While an increase in personal space and a miraculously clean bathroom rank high on the list of reasons we are itching for the holiday weekend, what we are really looking forward to is spending time with the people who love us the most. And, the fact that a student ID will not be required to get in the front door is just an added bonus.

“I can’t wait to go home and see my family and friends and just relax,” freshman Jenny Nunez said. She will be flying back to Florida as soon as her last class is over on Tuesday.

“For some of us Thanksgiving will be the first time being home since coming to school in August,” fellow freshman Sam Manalastas said. “It’s the first time seeing our core group of high school friends.”

But what exactly can we expect when we return? While our neighborhoods may look the same and our parents haven’t turned our bedrooms into home gyms just yet, odds are something will be different.

And more often than not, the thing that has changed the most is us.

“I am very excited to go home, but I also think that it is going to be a lot different, especially since we’ve been living in a whole different world for almost three months now,” freshman Kristen Sandmeier said.

The first semester of college is a life-altering, independence-building, self-finding experience. So, the first long trip home, whether it be for fall, Thanksgiving or winter break, is bound to be unusual.

“After seventeen years of the same names and faces, life at home might seem pale next to the colorful people, ideas and experiences that make up college,” Manalastas added.

Besides a slightly updated identity, what else are people bringing back home with them?

“A ton of laundry, like piles and piles of it, and some books to study for finals,” freshman Alexis Gallagher added.

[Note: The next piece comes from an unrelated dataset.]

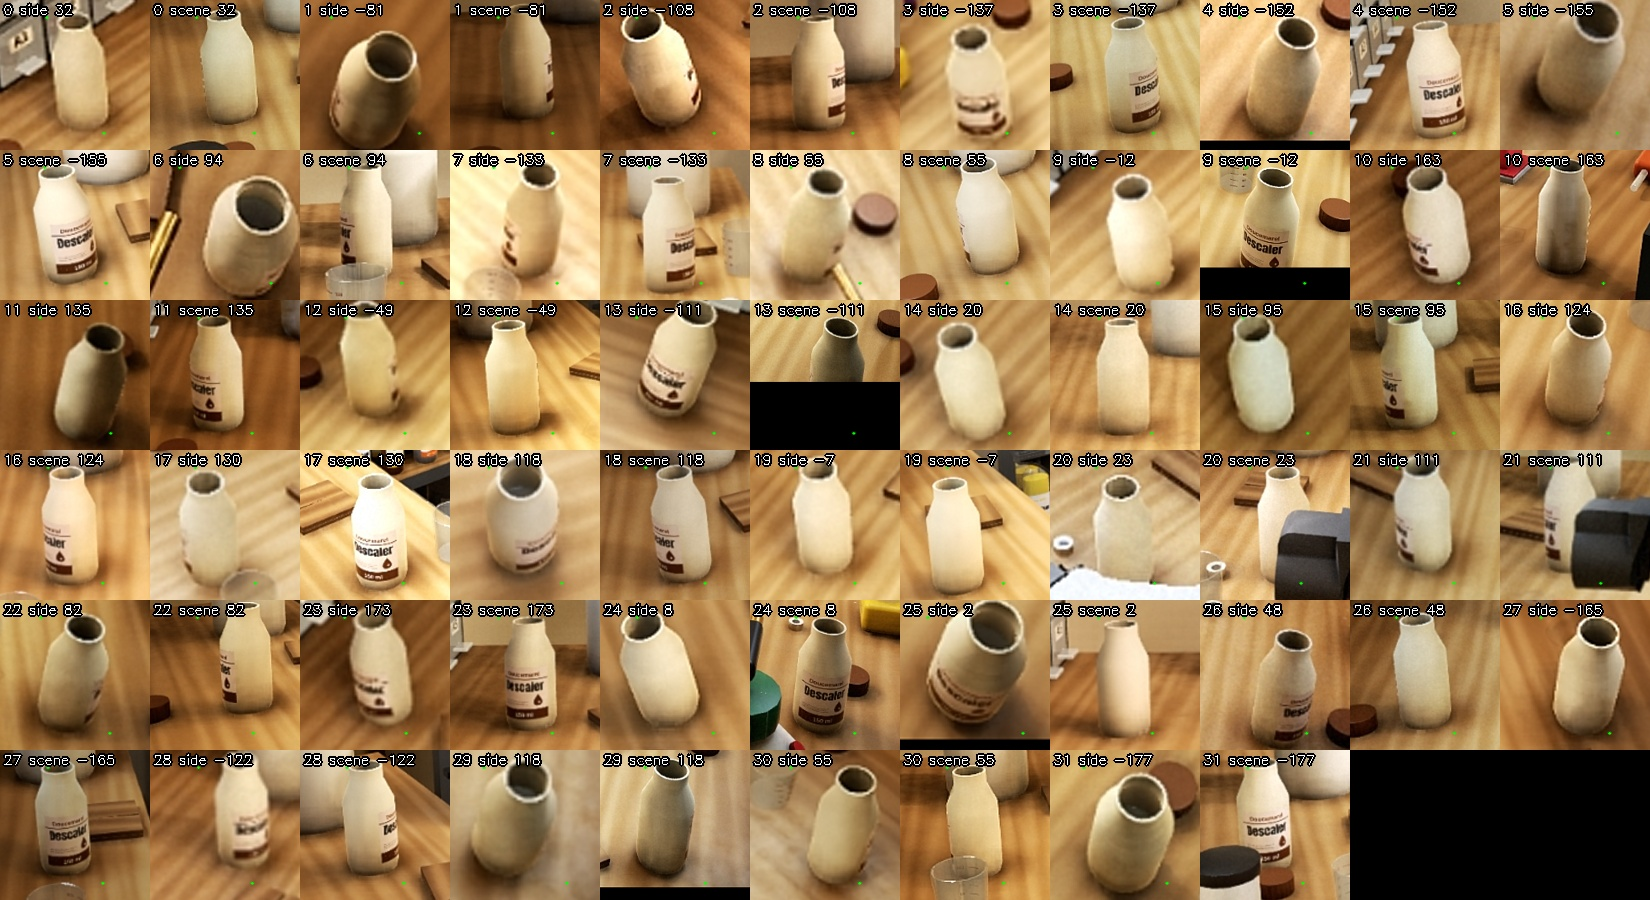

Some of us are even bringing friends home for the long weekend, inviting students who live too far to travel back and forth.

“I’m going to my friend’s house in New Jersey for the holiday,” freshman track runner [redacted] said. [Redacted] lives in Italy and celebrated Thanksgiving while attending an American-run middle school.

“It was still nothing compared to how people celebrate here. I’m really excited to experience it,” she said.

Thanksgiving is an opportunity to touch base with “the mother ship” before final exams, feasting on nostalgic comfort food during football halftime. It’s also a time for taking stock of our freshman experience so far.

For some of us, even though Thanksgiving means going back to our hometown, we are not really going “home” at all.

“I’m surprised how quickly I’ve become so comfortable with MC. In a way it’s my second home, I love it here,” added Nunez.

UPDATE (August 24, 3:22 p.m. EDT): A source previously listed in this article has requested their name be removed.